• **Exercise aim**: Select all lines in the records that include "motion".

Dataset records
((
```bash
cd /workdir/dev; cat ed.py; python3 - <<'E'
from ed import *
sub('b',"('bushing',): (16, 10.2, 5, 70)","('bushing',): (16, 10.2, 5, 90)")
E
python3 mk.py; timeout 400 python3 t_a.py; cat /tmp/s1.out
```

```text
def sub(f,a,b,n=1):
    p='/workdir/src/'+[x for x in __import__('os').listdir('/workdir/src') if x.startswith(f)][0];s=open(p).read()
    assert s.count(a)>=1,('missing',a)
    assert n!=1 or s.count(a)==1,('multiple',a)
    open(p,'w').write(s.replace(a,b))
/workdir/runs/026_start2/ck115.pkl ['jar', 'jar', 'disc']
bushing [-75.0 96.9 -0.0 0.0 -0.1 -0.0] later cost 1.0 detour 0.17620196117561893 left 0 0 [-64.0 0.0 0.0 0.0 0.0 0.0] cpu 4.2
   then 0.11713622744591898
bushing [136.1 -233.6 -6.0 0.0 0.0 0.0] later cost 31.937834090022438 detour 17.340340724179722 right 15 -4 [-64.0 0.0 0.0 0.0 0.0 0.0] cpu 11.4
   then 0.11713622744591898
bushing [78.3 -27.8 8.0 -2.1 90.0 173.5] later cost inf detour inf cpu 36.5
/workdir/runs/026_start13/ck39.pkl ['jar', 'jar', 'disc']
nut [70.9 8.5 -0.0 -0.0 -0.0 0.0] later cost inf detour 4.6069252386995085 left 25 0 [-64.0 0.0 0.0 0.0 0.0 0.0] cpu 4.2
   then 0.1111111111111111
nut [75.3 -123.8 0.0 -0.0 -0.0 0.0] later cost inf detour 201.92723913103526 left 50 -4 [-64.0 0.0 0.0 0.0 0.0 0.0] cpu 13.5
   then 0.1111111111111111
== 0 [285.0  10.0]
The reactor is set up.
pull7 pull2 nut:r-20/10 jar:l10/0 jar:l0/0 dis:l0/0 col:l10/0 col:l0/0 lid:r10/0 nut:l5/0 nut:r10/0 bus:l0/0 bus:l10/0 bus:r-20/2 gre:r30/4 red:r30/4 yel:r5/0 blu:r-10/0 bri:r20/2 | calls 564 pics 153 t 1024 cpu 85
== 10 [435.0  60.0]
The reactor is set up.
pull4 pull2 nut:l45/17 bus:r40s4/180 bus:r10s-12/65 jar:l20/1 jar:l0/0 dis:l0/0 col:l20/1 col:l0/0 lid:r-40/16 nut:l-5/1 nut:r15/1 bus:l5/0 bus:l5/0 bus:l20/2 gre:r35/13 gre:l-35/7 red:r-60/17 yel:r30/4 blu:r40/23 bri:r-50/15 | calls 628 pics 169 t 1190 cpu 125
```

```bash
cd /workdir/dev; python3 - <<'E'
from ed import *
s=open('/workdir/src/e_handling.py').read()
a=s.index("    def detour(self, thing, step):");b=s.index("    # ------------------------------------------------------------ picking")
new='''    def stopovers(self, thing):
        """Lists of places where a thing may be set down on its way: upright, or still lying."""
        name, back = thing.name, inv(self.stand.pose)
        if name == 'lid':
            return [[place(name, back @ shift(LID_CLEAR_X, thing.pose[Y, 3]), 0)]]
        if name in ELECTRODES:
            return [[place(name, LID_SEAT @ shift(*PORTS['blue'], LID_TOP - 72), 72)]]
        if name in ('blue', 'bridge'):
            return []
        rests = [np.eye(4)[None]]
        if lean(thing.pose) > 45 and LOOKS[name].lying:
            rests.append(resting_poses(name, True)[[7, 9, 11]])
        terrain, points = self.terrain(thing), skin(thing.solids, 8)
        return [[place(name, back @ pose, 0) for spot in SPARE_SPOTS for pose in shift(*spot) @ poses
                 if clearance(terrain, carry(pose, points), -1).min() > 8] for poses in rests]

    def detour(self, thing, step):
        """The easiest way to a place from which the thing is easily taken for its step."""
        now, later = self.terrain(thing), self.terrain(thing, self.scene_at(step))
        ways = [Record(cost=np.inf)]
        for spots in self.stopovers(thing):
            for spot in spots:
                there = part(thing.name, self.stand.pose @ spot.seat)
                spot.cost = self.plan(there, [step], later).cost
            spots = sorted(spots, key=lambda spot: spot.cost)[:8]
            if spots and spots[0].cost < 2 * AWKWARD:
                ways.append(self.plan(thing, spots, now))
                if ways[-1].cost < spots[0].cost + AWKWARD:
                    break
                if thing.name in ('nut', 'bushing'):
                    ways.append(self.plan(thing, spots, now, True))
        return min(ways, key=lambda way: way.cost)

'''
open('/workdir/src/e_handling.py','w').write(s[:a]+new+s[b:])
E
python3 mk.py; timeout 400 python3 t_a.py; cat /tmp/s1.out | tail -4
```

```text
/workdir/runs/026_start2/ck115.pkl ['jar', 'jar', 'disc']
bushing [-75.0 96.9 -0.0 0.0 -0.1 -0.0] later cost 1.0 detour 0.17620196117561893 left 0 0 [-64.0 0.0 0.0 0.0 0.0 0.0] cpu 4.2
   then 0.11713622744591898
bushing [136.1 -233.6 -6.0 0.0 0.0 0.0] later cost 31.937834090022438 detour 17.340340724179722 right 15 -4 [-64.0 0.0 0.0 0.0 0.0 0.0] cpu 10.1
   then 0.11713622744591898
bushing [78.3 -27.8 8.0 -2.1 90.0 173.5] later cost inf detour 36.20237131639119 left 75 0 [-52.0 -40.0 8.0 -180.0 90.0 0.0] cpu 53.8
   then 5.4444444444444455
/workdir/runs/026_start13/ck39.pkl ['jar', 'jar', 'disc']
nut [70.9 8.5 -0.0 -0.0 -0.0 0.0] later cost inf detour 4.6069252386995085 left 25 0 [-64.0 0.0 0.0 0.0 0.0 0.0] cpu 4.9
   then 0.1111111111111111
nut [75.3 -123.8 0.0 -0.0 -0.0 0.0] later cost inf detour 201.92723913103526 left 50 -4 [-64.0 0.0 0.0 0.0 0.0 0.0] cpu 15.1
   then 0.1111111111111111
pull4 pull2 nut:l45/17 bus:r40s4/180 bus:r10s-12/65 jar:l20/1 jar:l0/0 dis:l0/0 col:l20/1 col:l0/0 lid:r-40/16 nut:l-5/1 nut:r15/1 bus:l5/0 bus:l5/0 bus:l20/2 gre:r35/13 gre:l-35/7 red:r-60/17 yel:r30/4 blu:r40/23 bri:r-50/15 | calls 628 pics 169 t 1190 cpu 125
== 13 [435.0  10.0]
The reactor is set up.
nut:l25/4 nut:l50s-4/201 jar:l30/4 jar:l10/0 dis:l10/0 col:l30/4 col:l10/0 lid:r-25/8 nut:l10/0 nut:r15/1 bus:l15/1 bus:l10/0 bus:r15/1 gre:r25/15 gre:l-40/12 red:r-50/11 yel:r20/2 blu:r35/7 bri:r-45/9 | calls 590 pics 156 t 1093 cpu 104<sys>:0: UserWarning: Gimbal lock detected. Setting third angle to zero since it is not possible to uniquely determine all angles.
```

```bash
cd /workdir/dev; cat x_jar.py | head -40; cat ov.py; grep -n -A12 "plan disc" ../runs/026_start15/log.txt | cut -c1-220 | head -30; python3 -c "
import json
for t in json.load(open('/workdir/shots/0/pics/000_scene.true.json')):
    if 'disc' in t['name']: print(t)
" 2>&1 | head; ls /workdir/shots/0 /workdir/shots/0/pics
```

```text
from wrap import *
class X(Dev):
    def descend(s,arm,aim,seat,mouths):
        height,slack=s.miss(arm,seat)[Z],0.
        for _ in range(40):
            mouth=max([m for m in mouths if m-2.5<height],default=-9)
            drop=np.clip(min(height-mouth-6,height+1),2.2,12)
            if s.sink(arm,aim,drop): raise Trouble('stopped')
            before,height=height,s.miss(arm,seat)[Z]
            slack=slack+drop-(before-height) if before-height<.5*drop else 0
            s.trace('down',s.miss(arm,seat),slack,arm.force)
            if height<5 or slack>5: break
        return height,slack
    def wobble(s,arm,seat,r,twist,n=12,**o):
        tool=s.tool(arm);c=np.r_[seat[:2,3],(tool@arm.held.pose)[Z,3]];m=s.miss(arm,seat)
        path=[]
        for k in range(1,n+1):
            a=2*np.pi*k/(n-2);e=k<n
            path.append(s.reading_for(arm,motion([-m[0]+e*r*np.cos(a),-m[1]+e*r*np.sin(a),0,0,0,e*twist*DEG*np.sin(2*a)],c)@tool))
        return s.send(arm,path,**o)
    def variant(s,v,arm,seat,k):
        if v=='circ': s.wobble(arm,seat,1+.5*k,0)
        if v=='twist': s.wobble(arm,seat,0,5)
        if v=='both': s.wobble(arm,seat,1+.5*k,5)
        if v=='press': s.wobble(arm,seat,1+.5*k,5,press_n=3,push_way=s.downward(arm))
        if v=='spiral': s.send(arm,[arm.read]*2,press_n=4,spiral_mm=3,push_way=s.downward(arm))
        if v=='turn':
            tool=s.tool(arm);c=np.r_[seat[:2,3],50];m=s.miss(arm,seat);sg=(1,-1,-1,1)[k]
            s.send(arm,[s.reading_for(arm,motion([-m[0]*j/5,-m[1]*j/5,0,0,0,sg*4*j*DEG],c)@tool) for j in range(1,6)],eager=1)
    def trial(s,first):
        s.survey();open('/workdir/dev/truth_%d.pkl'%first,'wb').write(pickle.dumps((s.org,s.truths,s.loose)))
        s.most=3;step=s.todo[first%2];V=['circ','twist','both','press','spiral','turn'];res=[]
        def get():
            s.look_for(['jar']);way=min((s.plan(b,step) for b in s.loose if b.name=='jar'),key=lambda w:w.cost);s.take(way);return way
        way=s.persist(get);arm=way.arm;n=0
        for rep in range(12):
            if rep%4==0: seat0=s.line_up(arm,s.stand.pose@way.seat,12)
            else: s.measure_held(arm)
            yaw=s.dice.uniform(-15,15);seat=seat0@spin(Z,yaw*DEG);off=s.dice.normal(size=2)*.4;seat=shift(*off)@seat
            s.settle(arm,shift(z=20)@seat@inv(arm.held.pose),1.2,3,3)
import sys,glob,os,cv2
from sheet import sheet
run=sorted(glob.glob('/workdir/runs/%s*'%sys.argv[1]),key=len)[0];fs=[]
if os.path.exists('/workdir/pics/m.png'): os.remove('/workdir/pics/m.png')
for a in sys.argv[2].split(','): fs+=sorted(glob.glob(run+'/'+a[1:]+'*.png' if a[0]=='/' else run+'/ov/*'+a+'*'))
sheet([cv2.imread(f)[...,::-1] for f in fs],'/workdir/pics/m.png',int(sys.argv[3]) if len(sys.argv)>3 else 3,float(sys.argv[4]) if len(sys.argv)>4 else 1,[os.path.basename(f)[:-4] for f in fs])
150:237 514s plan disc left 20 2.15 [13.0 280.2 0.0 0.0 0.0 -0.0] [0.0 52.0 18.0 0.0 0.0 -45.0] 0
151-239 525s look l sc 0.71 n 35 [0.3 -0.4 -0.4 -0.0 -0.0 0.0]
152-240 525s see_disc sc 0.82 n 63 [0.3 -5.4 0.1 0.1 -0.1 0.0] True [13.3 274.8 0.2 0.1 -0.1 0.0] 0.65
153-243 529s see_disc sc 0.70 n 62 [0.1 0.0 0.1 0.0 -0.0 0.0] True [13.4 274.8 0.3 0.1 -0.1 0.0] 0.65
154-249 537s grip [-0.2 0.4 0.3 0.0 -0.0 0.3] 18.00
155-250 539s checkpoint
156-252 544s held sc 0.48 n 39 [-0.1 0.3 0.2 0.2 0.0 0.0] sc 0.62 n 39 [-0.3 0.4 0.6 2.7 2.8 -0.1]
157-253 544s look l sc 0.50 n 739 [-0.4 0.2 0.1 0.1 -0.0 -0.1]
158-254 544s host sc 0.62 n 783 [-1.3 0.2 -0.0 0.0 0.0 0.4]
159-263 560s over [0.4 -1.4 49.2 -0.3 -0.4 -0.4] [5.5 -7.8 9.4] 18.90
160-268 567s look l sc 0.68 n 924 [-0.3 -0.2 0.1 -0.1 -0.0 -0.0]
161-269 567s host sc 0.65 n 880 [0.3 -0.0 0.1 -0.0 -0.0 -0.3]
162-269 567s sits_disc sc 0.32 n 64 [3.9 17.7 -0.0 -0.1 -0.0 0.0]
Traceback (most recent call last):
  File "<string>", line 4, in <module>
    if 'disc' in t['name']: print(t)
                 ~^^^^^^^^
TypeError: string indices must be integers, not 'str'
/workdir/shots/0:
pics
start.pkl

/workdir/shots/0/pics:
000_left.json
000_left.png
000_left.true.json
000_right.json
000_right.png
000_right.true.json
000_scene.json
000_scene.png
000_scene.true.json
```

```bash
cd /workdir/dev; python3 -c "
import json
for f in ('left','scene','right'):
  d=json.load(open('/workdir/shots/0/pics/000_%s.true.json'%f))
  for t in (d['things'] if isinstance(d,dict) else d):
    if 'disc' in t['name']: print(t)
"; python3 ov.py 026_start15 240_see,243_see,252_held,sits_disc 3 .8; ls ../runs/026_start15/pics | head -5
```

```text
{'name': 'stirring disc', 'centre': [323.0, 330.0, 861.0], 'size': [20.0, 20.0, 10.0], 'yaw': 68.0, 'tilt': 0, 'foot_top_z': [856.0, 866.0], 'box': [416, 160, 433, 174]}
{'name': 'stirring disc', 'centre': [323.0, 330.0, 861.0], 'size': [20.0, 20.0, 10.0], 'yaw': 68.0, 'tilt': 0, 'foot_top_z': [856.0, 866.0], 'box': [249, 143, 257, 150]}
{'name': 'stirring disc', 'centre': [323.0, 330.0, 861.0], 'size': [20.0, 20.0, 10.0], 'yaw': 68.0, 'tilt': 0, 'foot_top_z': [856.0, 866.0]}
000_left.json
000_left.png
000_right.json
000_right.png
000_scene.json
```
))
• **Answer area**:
            path.append(s.reading_for(arm,motion([-m[0]+e*r*np.cos(a),-m[1]+e*r*np.sin(a),0,0,0,e*twist*DEG*np.sin(2*a)],c)@tool))
            s.send(arm,[s.reading_for(arm,motion([-m[0]*j/5,-m[1]*j/5,0,0,0,sg*4*j*DEG],c)@tool) for j in range(1,6)],eager=1)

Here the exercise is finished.